The project was a success and was followed up with an academic lecturer from London researching how effective the work was in targeting teenage youths who attended the club.

Since then the project has blossomed into a Merseyside wide multi-agency approach to tackling knife crime across the region.

Boxing interventions and training sessions remain at the heart but many more agencies have joined the campaign with one aim in mind, no more deaths due to knife crime in Merseyside.

Police, hospitals, football clubs, education departments and many more are fully behind the campaign slogan..”Real Men Don’t Carry Knives”. Many celebrities across the city are endorsing the project and proudly wearing the t-shirt.
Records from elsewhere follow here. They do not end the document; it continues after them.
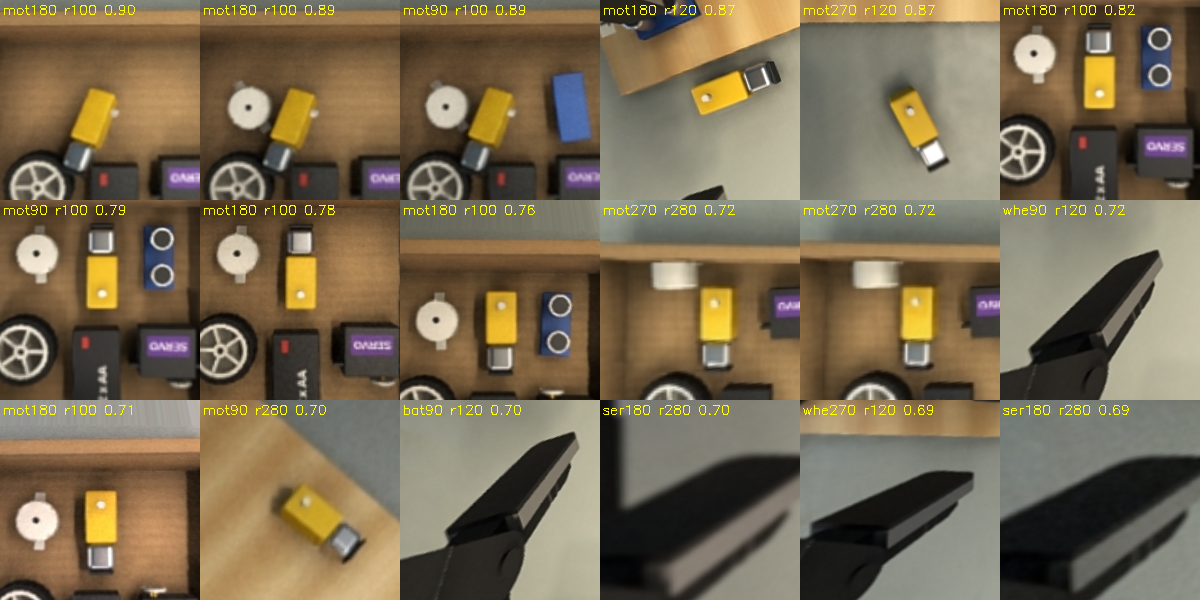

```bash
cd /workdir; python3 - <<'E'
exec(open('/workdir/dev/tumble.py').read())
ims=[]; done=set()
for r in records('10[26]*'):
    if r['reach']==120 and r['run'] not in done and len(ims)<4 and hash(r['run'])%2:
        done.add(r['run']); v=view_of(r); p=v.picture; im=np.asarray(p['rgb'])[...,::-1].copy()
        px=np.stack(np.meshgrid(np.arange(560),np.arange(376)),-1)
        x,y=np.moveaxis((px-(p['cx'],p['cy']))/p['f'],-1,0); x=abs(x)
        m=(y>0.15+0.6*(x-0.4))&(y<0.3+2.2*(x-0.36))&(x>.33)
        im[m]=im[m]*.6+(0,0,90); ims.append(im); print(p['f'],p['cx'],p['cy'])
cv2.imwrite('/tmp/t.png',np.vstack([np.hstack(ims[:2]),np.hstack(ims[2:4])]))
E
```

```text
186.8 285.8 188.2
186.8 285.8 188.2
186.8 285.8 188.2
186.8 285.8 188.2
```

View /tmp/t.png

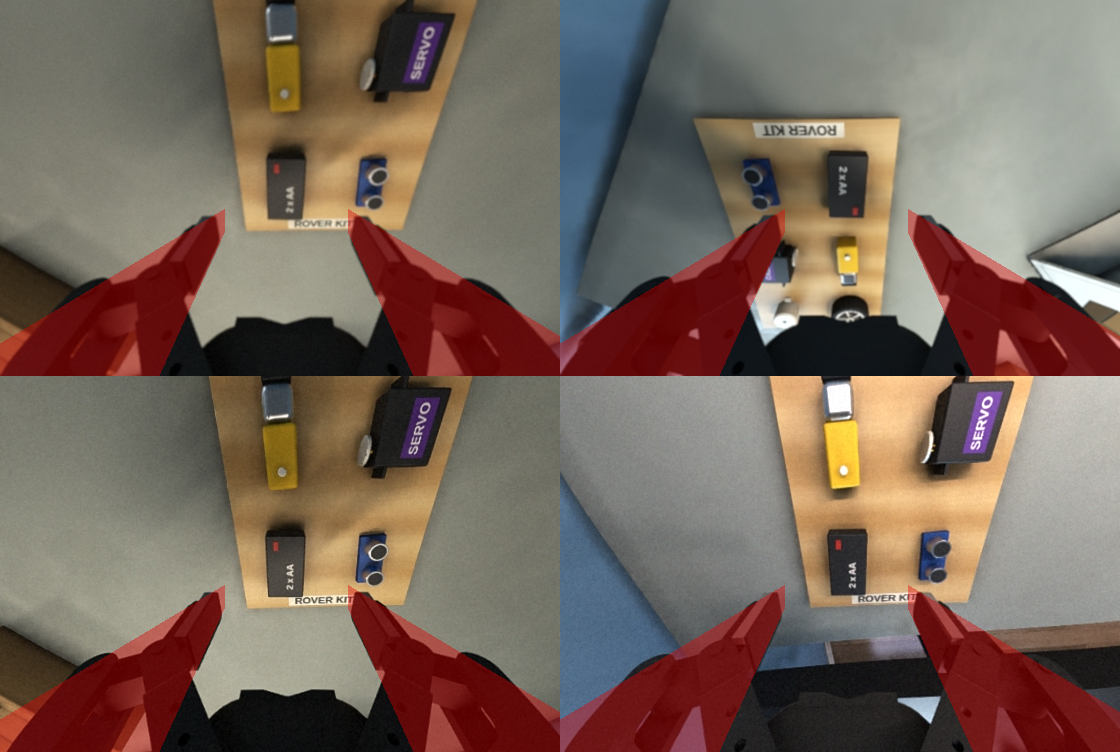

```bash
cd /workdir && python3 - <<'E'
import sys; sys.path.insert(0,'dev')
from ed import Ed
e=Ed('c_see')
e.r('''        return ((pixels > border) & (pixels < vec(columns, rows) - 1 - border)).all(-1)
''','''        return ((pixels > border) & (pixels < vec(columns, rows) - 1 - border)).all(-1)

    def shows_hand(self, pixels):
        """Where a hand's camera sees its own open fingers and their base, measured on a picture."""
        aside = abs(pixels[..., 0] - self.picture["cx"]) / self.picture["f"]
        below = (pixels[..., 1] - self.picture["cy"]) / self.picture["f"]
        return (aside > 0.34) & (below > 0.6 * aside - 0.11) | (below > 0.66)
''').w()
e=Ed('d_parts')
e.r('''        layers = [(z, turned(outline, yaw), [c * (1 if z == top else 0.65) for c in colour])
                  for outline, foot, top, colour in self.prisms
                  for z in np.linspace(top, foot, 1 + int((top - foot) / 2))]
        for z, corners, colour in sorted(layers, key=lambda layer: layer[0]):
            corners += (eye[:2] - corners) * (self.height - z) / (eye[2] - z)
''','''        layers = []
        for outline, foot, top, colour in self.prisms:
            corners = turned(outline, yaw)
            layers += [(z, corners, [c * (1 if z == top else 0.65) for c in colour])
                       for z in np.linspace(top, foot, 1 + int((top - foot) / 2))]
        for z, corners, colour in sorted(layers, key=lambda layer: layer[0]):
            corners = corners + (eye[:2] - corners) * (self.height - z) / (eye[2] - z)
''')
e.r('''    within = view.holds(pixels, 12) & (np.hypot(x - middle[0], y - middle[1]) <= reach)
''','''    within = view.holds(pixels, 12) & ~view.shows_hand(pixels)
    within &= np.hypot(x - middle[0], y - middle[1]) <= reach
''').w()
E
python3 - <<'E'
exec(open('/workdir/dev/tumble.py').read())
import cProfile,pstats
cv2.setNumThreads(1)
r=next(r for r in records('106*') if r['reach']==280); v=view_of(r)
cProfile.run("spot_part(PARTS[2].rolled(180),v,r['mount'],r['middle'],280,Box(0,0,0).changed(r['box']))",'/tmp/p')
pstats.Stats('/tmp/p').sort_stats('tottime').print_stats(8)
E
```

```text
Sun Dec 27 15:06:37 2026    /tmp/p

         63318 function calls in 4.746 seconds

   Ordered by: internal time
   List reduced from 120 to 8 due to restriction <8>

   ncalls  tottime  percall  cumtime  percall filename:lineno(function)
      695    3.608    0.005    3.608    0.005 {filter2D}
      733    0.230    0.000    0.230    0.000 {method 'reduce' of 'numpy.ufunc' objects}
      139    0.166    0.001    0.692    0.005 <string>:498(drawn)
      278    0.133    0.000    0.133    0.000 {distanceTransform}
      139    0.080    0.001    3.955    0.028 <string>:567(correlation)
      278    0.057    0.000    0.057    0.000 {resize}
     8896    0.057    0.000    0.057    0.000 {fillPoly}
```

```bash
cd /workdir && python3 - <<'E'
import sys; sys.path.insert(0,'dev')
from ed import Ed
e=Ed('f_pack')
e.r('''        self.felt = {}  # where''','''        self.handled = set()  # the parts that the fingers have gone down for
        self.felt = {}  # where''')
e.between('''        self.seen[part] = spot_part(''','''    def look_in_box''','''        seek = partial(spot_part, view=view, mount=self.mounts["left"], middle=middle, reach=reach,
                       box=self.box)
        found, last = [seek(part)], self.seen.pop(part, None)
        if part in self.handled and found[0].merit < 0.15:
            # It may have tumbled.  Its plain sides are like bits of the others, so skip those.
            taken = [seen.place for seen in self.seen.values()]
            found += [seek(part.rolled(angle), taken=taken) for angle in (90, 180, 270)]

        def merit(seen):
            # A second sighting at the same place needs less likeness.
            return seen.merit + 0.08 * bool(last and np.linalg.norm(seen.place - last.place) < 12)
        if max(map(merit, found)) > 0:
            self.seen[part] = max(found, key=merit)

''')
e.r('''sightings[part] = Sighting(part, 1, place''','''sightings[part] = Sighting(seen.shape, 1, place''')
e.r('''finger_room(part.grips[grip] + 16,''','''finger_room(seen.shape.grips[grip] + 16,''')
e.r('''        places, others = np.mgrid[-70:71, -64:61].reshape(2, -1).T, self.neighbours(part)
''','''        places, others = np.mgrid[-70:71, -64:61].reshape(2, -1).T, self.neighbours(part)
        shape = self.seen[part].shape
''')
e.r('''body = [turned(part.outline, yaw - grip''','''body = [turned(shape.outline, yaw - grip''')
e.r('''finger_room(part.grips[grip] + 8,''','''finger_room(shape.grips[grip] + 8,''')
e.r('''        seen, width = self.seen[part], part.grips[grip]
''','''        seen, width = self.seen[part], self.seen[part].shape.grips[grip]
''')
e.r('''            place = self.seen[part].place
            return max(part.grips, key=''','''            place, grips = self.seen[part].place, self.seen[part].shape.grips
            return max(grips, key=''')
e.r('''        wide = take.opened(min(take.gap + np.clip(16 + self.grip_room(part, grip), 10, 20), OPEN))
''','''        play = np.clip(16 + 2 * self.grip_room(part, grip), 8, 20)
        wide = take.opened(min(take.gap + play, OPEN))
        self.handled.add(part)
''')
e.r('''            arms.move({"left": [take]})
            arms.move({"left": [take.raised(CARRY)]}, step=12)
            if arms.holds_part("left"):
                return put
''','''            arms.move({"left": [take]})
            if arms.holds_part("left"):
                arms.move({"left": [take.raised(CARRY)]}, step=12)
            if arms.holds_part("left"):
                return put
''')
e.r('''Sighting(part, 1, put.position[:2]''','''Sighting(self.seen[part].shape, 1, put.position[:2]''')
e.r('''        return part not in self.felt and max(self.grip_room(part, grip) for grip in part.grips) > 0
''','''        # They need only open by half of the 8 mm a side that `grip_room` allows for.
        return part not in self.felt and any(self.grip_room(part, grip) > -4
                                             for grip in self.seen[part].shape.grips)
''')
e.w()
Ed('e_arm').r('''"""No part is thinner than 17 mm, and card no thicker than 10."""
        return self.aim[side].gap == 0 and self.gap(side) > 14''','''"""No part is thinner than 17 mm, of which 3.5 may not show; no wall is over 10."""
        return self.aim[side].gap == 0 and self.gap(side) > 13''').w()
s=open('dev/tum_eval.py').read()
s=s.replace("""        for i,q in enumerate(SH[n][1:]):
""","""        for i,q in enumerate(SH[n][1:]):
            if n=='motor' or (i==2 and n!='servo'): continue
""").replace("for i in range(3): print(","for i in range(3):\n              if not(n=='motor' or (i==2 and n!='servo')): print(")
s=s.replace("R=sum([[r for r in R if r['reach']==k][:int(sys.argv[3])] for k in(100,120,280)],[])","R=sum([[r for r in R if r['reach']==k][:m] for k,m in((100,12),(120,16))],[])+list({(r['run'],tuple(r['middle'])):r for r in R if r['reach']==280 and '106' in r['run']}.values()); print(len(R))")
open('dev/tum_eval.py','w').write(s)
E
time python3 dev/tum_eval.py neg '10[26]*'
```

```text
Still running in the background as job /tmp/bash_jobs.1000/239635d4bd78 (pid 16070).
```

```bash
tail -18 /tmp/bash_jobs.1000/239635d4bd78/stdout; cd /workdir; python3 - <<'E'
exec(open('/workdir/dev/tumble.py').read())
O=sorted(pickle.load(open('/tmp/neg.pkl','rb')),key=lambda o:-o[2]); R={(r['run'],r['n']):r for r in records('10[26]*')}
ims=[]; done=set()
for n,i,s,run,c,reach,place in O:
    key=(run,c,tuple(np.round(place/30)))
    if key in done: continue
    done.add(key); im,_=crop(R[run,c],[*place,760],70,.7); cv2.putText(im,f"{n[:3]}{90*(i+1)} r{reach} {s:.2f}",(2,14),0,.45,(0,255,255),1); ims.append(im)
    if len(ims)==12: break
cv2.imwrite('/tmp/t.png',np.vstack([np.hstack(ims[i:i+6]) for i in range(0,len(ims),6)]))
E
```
Boxers, including world heavyweight champion Anthony Joshua have put their name to the project.

The initiative has three main strands:

  1. Engagement and diversion for young people at risk of knife crime
  2. Education – delivering a workshop to every secondary school in Liverpool, with further approaches to work in primary schools
  3. Campaign – raising awareness of the scale of the problem with the “Real Men Don’t Carry Knives” slogan being promoted in a variety of different settings.

In the last 12 weeks, 7,000 young people have attended workshops, with 1,000 of those admitting to carrying a knife. The vast majority of those are not in gangs, but falsely believe that carrying a knife will help to protect them.

England Boxing will now work with the campaign and try to replicate the project in other major cities.